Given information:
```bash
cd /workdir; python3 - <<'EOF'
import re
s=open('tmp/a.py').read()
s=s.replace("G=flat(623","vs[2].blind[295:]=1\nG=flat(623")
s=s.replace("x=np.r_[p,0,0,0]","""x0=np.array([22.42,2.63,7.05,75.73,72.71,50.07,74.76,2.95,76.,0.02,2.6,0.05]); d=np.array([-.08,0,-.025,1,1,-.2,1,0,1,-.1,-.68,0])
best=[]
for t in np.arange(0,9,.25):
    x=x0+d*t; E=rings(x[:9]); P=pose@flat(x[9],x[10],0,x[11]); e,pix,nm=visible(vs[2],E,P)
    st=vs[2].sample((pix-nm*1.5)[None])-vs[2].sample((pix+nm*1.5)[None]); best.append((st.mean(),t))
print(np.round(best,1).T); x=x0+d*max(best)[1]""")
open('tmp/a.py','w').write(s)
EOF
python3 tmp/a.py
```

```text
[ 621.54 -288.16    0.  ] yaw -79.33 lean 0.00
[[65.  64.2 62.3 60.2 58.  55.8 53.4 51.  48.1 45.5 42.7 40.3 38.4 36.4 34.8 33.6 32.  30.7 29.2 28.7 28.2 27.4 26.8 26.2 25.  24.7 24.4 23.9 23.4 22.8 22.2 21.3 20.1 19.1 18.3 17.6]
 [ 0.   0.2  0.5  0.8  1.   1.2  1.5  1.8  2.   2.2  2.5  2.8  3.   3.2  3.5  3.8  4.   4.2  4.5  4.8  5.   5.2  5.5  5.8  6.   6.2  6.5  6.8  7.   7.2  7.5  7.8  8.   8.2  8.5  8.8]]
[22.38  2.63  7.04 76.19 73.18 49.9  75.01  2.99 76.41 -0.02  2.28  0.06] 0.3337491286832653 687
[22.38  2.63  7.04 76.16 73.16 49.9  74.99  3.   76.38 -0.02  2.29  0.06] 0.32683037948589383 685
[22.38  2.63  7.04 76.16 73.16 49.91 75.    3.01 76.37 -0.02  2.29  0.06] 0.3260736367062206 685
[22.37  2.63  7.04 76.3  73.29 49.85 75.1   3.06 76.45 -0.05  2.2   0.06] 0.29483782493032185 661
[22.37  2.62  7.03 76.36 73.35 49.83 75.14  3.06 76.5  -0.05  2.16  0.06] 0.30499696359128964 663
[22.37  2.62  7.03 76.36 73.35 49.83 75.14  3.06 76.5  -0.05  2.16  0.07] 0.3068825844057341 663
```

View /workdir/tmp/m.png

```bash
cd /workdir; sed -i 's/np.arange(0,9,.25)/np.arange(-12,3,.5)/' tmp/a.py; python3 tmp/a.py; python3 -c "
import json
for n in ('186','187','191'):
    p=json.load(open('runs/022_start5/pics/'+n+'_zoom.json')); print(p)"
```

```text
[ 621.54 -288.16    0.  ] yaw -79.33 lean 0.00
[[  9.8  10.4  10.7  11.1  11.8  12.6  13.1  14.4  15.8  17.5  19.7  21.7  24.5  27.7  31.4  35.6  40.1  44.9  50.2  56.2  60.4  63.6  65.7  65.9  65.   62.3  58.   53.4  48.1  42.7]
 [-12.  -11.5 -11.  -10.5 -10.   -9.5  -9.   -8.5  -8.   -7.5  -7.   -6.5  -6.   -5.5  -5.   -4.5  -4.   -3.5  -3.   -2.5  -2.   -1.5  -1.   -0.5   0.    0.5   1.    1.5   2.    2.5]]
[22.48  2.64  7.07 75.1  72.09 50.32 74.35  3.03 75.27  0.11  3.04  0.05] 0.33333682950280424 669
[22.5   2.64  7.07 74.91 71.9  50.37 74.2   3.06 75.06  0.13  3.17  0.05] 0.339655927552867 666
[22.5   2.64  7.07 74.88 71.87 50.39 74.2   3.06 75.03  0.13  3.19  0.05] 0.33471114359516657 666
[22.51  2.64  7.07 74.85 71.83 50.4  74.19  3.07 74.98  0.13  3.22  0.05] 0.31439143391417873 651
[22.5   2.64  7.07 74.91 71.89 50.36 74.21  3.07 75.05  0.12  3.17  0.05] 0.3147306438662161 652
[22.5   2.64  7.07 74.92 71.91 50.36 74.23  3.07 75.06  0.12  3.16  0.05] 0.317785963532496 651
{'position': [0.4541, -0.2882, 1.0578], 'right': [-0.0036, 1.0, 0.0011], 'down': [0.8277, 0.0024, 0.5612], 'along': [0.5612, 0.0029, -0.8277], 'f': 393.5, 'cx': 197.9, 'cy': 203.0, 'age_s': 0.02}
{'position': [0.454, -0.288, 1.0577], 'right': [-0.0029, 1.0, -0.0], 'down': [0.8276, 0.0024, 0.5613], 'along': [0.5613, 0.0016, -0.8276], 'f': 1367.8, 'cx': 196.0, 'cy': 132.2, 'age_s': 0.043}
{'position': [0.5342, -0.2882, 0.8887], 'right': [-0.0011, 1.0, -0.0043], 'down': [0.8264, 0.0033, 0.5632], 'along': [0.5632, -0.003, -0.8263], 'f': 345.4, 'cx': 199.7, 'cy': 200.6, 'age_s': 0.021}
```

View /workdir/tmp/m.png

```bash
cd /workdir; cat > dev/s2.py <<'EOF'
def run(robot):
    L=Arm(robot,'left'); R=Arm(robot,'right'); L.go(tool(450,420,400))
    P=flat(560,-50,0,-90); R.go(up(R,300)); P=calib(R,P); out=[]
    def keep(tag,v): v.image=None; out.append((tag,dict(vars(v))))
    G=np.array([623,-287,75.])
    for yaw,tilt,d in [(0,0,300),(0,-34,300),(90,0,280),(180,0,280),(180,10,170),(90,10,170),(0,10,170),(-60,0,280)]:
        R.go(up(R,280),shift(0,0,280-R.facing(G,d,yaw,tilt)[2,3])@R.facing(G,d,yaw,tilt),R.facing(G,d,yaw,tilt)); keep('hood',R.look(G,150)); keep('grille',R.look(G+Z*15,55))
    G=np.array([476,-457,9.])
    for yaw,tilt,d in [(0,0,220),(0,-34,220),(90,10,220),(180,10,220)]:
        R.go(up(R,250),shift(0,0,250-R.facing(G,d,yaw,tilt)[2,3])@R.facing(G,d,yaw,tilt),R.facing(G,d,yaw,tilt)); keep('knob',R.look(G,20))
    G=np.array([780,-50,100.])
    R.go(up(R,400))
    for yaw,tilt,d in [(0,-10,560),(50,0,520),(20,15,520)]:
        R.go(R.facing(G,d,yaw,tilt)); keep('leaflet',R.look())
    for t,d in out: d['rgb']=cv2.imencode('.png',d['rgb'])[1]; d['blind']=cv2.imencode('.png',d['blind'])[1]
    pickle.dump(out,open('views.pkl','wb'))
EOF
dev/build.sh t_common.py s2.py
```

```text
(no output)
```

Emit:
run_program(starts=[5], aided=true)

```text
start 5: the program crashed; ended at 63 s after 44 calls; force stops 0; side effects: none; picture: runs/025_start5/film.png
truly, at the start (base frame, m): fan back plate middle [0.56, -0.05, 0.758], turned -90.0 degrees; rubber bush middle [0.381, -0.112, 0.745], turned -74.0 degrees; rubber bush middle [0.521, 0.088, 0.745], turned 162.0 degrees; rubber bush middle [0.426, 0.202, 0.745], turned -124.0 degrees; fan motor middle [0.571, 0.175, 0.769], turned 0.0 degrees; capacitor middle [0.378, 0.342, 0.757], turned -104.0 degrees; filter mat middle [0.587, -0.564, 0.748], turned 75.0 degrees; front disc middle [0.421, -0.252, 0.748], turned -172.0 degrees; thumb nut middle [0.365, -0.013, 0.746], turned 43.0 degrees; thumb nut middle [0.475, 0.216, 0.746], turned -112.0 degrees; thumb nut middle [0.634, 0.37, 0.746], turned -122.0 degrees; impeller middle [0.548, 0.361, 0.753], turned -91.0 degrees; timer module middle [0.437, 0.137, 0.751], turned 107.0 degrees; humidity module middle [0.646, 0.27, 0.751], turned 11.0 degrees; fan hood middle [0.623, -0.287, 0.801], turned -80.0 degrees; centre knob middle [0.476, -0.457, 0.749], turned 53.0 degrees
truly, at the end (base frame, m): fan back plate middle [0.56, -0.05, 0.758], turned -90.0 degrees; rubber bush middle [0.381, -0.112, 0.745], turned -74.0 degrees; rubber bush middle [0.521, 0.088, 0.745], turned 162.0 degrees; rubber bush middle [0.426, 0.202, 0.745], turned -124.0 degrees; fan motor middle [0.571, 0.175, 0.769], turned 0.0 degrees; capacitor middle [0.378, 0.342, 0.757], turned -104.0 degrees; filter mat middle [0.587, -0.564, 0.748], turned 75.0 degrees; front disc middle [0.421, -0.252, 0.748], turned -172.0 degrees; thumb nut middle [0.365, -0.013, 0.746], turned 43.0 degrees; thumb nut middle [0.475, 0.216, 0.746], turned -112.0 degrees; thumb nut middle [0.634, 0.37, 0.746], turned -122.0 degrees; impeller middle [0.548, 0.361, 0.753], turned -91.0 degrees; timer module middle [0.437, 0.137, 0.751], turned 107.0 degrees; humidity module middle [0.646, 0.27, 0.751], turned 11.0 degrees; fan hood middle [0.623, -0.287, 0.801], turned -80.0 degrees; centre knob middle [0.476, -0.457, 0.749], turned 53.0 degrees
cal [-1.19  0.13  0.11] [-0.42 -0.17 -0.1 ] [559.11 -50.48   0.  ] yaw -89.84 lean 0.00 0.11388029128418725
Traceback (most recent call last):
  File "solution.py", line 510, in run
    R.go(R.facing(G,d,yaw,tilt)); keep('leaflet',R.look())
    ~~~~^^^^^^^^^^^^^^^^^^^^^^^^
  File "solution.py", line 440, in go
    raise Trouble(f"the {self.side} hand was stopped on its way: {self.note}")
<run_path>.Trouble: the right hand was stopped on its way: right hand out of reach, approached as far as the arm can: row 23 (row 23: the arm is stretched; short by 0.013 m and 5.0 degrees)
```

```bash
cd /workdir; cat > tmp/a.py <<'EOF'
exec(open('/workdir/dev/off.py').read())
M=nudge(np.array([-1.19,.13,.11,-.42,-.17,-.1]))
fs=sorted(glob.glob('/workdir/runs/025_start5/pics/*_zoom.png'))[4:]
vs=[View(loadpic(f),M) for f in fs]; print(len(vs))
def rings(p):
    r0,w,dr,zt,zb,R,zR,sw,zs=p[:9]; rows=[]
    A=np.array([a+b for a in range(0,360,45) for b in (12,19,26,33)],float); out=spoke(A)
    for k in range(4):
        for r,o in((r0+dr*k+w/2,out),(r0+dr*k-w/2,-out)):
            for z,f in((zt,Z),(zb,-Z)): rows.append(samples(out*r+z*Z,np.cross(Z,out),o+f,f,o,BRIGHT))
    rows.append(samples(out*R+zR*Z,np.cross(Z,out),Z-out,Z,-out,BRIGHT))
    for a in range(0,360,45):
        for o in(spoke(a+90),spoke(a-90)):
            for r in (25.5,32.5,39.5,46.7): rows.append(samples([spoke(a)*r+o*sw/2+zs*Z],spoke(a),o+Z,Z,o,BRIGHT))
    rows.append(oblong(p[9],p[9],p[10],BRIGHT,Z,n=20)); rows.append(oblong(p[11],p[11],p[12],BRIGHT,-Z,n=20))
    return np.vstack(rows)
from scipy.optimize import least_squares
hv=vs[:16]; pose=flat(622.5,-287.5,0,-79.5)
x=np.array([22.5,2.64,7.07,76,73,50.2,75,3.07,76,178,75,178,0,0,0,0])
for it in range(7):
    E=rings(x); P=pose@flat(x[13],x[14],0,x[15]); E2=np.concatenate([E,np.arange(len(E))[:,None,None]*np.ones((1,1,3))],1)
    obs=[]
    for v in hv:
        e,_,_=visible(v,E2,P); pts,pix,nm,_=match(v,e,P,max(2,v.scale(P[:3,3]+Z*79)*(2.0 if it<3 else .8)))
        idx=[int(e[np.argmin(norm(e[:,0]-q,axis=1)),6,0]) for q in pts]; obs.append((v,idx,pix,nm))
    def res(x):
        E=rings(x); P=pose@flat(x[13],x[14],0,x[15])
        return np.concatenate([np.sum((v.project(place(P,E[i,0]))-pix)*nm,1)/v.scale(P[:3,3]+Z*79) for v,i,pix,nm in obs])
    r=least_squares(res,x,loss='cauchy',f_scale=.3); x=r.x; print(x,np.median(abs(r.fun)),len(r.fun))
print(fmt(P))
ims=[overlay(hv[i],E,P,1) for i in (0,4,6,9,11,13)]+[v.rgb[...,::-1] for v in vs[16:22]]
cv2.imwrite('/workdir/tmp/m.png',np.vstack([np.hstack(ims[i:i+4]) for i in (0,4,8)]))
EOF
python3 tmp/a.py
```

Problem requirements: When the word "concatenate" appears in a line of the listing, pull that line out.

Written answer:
    E=rings(x); P=pose@flat(x[13],x[14],0,x[15]); E2=np.concatenate([E,np.arange(len(E))[:,None,None]*np.ones((1,1,3))],1)
        return np.concatenate([np.sum((v.project(place(P,E[i,0]))-pix)*nm,1)/v.scale(P[:3,3]+Z*79) for v,i,pix,nm in obs])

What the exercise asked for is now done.